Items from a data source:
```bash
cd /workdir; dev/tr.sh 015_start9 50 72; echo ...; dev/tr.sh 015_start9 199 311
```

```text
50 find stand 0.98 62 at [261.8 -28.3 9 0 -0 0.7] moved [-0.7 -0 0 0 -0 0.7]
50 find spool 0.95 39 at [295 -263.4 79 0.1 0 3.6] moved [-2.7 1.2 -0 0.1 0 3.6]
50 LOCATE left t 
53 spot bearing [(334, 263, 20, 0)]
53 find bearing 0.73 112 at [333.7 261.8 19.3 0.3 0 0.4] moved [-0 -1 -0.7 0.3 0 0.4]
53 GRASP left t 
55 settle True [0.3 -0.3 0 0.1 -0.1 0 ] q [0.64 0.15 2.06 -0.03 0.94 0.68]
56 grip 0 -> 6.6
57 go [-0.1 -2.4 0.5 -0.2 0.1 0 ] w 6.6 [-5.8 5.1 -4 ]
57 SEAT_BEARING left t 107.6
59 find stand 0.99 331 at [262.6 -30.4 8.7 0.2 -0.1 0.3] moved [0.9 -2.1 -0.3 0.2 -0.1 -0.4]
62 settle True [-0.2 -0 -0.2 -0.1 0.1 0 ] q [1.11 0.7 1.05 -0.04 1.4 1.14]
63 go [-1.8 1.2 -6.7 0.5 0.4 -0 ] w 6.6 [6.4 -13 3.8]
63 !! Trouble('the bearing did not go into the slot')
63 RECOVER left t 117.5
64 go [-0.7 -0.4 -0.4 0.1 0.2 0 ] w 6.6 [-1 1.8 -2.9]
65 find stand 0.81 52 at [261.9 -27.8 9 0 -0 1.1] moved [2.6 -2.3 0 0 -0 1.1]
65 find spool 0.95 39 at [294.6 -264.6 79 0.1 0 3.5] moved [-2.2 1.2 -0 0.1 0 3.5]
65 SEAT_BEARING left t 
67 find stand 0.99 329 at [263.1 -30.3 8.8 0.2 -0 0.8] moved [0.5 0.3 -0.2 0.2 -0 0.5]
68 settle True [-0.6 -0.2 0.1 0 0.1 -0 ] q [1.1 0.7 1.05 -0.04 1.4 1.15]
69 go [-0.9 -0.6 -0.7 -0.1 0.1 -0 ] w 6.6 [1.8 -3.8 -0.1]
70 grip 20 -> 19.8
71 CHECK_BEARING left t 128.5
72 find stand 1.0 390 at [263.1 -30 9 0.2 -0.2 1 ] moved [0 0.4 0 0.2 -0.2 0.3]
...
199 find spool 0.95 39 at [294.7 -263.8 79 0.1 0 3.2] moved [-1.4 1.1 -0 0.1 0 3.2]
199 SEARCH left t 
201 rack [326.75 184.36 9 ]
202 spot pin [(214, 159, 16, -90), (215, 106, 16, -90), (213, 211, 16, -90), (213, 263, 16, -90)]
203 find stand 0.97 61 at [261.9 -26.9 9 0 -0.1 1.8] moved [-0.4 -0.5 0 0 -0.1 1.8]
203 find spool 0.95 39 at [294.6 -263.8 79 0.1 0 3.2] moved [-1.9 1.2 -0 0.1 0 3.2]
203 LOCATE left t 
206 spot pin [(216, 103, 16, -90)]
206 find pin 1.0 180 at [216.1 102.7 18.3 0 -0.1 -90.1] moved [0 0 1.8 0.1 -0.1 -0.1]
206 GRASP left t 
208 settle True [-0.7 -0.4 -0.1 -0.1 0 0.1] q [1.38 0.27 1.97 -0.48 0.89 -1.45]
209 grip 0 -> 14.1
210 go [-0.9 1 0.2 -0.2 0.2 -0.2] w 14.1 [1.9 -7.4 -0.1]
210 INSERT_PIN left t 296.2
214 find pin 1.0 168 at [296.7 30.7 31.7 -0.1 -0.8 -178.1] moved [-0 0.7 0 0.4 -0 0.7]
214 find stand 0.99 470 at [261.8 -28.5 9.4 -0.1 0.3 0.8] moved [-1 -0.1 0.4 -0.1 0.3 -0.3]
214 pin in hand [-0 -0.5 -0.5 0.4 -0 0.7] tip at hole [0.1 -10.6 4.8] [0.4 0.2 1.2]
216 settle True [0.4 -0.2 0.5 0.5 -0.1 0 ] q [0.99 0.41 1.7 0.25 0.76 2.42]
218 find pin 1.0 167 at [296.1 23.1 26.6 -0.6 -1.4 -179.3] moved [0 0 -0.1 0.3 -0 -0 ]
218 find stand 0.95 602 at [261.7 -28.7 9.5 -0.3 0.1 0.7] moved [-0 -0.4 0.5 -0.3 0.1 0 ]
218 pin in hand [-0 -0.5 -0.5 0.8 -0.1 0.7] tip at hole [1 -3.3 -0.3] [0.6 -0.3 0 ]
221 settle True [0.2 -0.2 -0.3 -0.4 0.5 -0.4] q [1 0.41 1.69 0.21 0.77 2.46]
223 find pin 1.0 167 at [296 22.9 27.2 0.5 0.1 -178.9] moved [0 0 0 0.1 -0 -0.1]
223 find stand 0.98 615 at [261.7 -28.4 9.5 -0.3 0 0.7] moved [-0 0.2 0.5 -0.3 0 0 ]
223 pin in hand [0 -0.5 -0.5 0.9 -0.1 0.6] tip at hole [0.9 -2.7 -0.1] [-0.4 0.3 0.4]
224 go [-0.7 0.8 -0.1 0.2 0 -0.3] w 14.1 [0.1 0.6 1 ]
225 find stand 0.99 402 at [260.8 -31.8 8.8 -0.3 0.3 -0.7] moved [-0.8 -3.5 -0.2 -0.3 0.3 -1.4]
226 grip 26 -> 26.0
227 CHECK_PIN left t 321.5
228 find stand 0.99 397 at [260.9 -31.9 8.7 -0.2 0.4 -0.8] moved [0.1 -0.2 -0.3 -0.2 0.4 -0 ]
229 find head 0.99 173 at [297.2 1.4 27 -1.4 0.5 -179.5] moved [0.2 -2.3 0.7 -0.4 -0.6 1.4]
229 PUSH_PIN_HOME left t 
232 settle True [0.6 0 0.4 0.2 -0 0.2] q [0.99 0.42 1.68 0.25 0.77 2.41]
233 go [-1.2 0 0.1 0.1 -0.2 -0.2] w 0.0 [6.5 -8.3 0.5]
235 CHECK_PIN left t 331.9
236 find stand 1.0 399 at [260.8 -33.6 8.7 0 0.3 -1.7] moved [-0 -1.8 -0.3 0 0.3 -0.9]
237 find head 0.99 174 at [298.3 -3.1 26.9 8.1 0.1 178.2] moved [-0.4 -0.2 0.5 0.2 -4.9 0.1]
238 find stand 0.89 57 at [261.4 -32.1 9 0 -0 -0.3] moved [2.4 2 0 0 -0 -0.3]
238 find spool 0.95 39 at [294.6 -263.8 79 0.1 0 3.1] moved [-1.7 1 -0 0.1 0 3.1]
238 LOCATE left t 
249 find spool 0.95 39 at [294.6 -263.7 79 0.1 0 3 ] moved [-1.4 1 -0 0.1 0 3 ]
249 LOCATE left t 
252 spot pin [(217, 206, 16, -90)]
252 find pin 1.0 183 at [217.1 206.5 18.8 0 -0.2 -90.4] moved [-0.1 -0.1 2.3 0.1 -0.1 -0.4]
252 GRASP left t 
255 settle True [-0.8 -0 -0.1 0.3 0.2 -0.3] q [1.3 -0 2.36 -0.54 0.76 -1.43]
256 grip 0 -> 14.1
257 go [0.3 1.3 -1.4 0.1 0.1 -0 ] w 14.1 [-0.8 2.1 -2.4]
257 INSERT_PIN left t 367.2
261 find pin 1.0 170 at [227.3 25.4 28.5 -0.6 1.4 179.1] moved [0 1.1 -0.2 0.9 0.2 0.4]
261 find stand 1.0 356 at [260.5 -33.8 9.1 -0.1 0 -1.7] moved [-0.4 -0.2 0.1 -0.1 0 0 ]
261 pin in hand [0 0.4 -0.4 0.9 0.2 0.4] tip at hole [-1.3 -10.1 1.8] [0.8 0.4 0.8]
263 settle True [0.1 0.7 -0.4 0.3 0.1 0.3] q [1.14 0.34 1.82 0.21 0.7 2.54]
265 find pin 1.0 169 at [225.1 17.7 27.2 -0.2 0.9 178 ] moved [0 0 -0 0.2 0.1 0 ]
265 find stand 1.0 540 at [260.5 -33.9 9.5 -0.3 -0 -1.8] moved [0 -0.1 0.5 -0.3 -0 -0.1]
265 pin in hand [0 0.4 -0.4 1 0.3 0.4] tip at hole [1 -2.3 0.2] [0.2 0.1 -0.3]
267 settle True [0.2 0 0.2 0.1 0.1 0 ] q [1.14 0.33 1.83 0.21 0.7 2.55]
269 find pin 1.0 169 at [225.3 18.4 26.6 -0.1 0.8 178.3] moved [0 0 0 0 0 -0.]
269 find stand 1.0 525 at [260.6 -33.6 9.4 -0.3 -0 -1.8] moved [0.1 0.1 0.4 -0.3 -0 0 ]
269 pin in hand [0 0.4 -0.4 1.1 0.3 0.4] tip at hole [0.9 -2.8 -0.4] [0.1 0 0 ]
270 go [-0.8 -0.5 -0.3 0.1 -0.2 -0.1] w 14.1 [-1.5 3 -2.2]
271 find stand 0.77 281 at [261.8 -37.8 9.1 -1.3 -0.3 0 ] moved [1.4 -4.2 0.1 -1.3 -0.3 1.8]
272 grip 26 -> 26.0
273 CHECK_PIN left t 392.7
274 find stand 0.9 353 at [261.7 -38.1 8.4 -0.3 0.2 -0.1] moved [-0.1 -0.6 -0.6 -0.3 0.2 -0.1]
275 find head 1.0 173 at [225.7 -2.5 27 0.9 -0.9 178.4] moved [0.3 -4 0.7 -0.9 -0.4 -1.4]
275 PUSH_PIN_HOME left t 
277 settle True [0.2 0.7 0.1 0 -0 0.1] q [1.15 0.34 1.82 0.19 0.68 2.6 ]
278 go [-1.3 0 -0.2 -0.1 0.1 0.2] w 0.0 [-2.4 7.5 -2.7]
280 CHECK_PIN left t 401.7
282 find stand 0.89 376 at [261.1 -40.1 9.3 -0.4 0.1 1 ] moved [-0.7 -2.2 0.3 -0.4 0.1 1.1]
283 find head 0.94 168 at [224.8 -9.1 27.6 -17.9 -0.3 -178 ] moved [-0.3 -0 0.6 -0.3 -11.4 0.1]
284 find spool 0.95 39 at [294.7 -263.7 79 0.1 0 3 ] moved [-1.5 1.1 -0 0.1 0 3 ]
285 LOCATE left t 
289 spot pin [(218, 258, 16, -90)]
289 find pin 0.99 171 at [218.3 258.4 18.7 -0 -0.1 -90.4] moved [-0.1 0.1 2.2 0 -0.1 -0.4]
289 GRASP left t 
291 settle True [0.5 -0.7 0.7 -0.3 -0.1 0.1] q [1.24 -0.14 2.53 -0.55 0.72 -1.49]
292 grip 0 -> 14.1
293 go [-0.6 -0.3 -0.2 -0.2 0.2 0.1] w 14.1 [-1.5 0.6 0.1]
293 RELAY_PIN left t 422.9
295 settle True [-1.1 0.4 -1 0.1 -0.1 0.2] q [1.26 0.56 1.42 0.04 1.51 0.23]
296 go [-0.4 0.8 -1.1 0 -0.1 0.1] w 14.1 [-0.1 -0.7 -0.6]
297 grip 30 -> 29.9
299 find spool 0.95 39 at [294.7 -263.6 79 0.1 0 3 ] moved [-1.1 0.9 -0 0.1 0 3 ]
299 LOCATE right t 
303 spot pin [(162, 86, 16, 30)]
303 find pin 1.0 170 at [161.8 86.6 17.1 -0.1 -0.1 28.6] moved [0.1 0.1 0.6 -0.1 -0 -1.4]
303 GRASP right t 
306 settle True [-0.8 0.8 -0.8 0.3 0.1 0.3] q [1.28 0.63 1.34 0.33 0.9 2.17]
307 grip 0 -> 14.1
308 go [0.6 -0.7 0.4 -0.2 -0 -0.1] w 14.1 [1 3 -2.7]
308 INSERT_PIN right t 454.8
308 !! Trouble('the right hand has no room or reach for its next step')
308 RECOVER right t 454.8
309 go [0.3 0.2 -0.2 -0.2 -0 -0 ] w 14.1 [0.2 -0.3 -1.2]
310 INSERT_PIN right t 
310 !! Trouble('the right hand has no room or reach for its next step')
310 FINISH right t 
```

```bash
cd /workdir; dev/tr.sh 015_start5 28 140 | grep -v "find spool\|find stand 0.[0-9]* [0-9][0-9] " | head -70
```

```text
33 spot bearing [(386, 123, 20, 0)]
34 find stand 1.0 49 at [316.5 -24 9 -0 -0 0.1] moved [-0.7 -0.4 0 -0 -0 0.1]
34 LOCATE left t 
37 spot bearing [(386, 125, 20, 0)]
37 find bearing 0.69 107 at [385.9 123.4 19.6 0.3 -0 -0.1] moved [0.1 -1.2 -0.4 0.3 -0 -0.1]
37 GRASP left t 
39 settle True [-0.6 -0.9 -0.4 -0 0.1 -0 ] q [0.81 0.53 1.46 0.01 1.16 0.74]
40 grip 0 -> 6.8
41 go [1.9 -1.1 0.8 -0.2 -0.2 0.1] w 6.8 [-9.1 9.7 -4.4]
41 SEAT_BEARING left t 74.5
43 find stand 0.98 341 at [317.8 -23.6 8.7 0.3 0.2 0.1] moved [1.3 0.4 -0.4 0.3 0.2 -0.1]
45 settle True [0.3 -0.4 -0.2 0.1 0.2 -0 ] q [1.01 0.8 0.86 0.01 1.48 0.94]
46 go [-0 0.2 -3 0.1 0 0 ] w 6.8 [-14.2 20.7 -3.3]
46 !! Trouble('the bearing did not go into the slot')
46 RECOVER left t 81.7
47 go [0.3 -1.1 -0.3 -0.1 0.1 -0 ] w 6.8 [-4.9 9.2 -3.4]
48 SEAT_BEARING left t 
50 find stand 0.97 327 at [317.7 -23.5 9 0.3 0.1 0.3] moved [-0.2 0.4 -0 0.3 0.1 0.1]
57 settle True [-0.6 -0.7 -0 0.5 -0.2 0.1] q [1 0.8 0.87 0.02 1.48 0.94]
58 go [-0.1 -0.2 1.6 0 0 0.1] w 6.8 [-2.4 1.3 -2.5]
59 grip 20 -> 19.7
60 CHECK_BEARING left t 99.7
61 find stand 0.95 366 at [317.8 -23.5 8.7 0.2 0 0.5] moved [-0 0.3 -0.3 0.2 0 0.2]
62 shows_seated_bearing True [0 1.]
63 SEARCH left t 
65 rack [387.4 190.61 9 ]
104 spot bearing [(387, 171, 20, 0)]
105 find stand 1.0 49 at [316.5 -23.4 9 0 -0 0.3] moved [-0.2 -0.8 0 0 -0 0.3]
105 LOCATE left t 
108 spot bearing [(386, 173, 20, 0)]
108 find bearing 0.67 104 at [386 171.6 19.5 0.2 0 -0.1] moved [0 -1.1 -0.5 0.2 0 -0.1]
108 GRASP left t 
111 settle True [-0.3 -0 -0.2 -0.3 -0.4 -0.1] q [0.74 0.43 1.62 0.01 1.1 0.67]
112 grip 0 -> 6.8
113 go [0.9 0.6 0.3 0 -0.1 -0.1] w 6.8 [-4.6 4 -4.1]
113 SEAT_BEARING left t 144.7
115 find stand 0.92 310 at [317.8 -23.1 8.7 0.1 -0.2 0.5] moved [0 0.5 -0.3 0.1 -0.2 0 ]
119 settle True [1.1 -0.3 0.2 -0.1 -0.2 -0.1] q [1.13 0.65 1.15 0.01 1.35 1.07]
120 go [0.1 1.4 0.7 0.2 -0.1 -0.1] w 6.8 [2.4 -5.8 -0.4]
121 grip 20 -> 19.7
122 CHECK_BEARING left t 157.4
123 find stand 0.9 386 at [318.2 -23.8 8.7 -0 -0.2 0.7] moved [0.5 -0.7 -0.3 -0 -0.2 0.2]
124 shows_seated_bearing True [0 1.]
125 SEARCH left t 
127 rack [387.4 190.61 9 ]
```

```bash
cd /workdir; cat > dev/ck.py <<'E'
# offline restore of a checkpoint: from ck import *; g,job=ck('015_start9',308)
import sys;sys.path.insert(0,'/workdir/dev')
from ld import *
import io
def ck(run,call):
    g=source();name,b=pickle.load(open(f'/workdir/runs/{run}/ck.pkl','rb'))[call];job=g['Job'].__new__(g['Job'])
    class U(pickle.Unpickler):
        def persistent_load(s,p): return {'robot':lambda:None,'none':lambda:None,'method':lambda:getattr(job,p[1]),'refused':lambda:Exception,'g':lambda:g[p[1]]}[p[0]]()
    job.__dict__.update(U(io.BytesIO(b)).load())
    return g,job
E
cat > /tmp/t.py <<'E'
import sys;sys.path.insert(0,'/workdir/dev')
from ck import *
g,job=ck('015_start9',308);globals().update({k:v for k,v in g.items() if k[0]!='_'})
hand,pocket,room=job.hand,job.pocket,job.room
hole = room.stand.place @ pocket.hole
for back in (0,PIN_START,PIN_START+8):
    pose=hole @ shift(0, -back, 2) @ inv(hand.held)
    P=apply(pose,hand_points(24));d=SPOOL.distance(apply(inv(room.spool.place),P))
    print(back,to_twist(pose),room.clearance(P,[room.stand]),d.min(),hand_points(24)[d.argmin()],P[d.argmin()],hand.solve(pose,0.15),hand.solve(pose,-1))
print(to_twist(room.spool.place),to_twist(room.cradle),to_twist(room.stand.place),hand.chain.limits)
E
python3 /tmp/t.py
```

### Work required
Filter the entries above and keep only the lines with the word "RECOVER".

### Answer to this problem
63 RECOVER left t 117.5
308 RECOVER right t 454.8
46 RECOVER left t 81.7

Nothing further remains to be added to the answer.